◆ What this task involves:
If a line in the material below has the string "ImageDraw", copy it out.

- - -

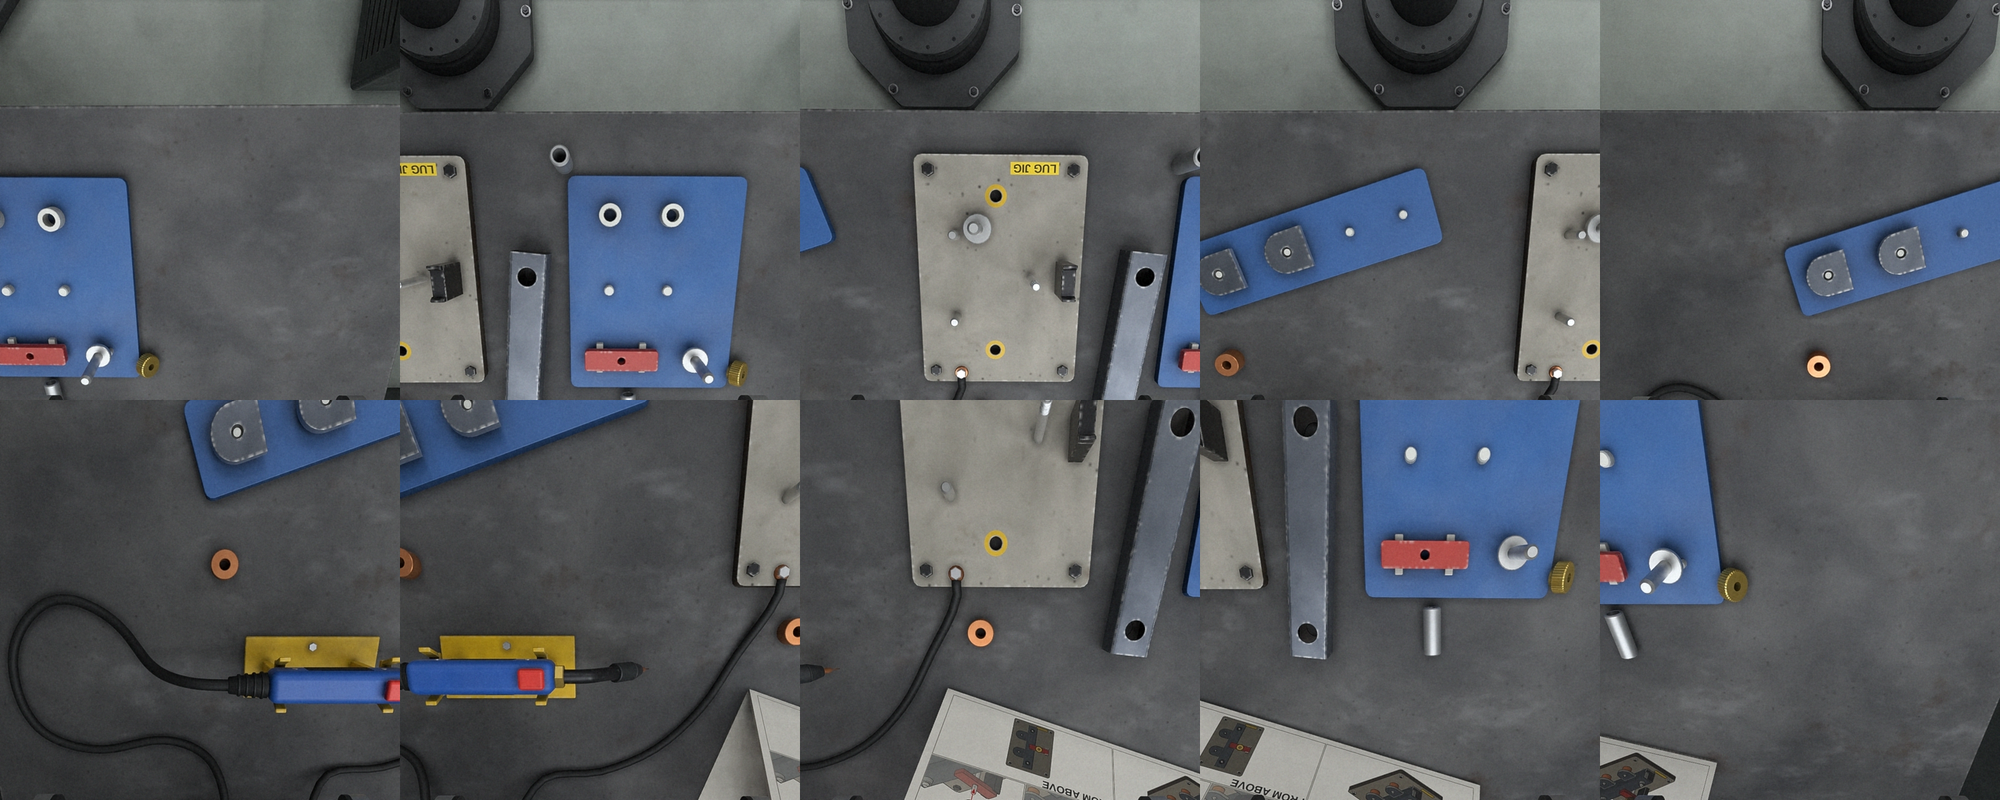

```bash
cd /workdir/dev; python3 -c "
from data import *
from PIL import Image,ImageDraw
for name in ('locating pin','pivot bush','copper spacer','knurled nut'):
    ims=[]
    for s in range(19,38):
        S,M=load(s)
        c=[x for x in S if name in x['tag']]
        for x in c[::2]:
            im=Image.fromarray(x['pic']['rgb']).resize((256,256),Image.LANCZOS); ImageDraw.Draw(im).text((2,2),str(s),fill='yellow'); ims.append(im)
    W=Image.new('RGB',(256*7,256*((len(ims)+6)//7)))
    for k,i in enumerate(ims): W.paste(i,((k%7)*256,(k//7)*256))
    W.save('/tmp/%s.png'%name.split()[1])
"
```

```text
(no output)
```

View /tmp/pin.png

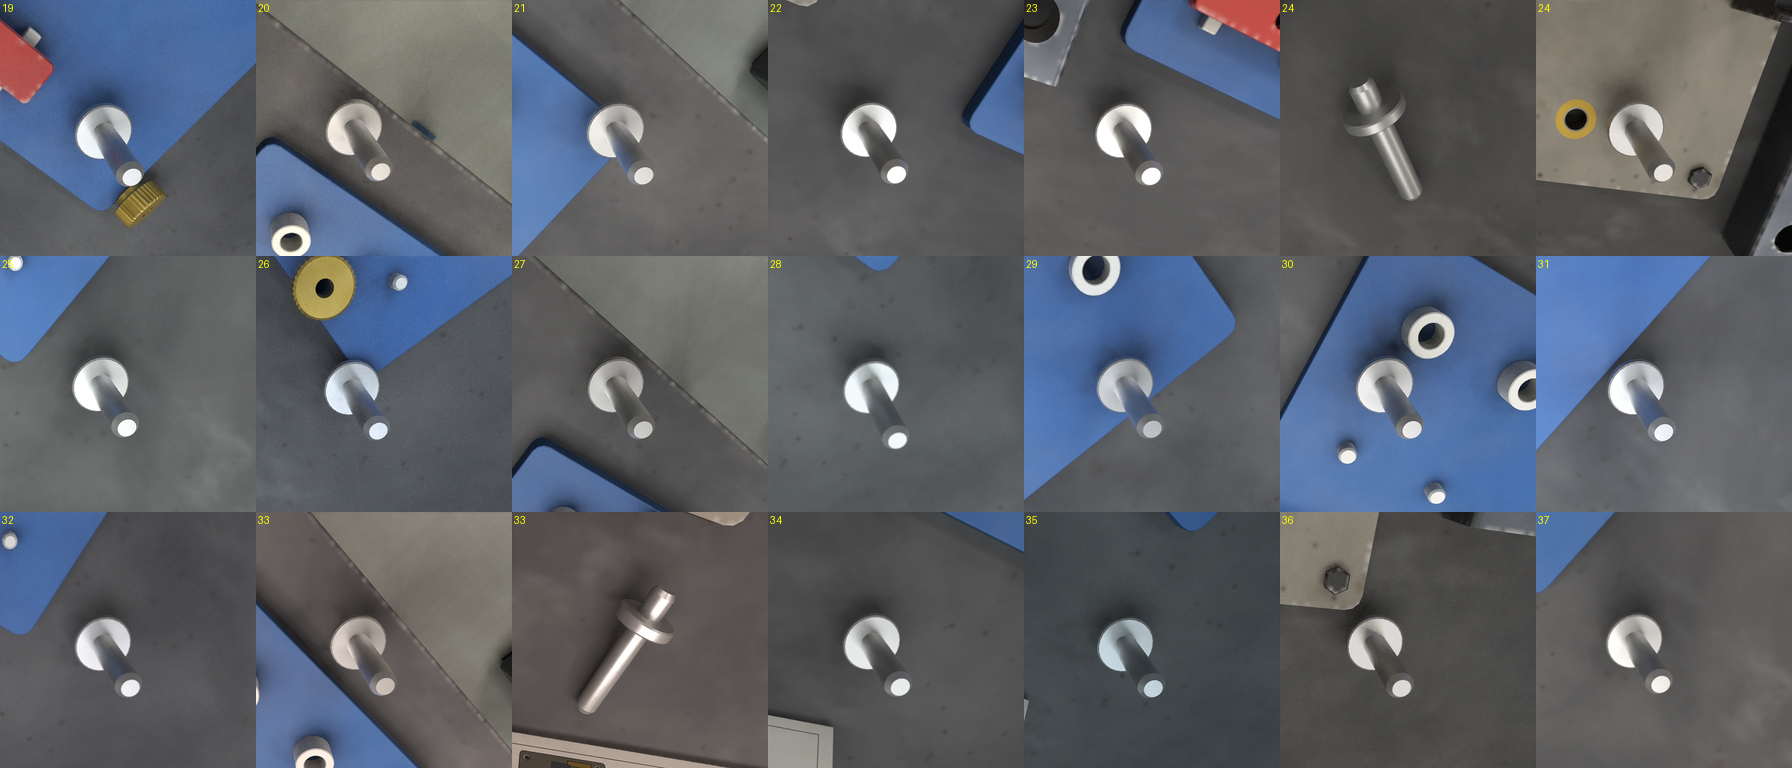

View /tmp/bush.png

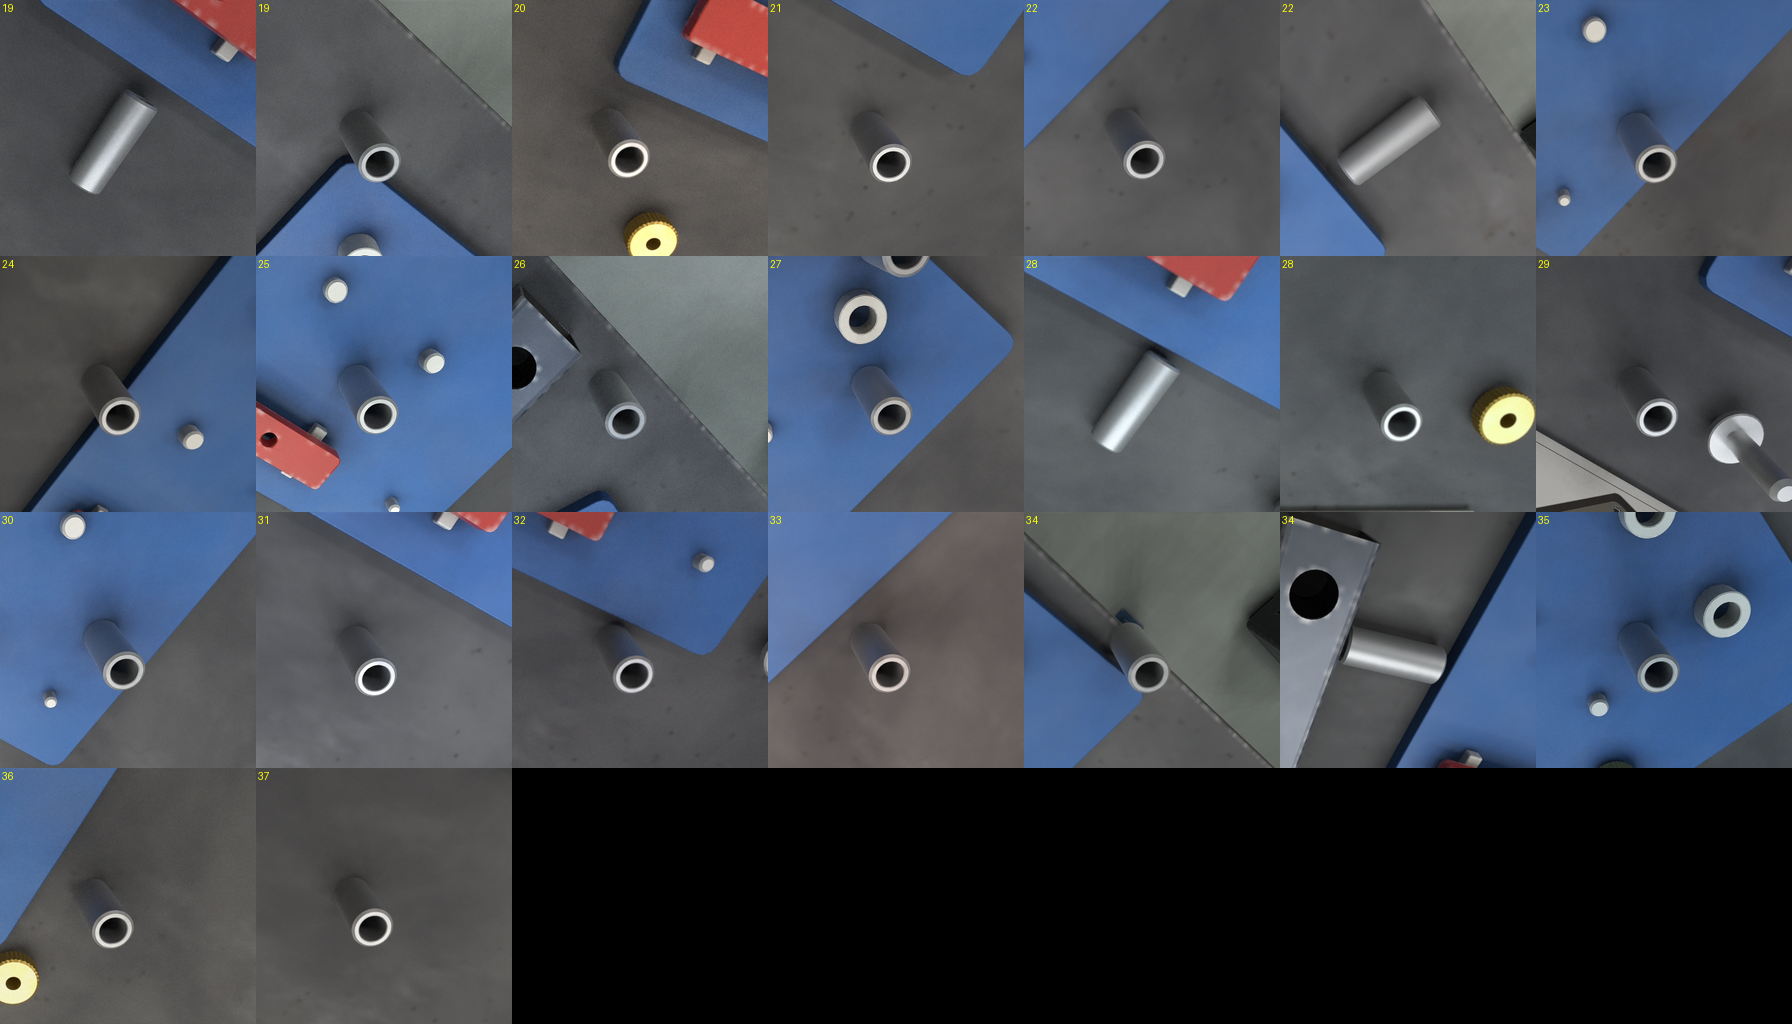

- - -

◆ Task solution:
from PIL import Image,ImageDraw
            im=Image.fromarray(x['pic']['rgb']).resize((256,256),Image.LANCZOS); ImageDraw.Draw(im).text((2,2),str(s),fill='yellow'); ims.append(im)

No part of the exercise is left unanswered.